Un tribunal de Moscou a condamné lundi l'opposant Vladimir Kara-Mourza à 25 ans de prison, un jugement d'une rare sévérité qui illustre l'implacable répression en Russie contre ceux qui critiquent l'offensive en Ukraine.

La peine prononcée contre M. Kara-Mourza, qui était l'un des derniers grands critiques du Kremlin à ne pas être derrière les barreaux ou exilés à l'étranger, est la plus lourde infligée à un opposant dans l'histoire russe récente.

A l'issue d'un procès à huis clos, le tribunal a annoncé qu'il reconnaissait l'opposant coupable de "haute trahison", de diffusion de "fausses informations" sur l'armée russe et de travail illégal pour une organisation "indésirable", selon une journaliste de l'AFP.

En conséquence, il a été condamné à une peine cumulée de 25 ans d'emprisonnement dans une colonie pénitentiaire à régime sévère, ce qui implique des conditions d'incarcération plus strictes. Soit ce qu'avait requis le parquet.

Menotté dans la cage dévolue aux accusés et portant un jean bleu, un t-shirt noir et une veste grise, l'opposant russe âgé de 41 ans, également citoyen britannique, a accueilli la sentence avec un sourire, avant d'enjoindre par des gestes ses soutiens à lui écrire en prison.

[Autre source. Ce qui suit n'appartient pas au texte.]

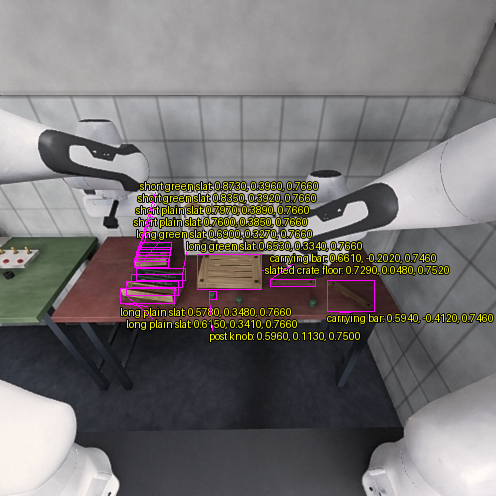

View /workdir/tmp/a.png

Il s'agit "juste d'une vengeance politique" et c'"est un prisonnier politique, cela ne fait pas de doute", a commenté son avocat Vadim Prokhorov, de Washington.

L'opposant russe emprisonné Alexeï Navalny, a quant à lui qualifié le jugement d'"illégal, éhonté, tout simplement fasciste".

"Répression intensifiée"

Cette condamnation a également suscité l'indignation dans les pays occidentaux.

Washington a fustigé une "campagne de répression intensifiée" et une condamnation ayant un mobile "politique", l'Union européenne fustigeant de son côté une peine "scandaleusement sévère" et une "utilisation abusive du pouvoir judiciaire".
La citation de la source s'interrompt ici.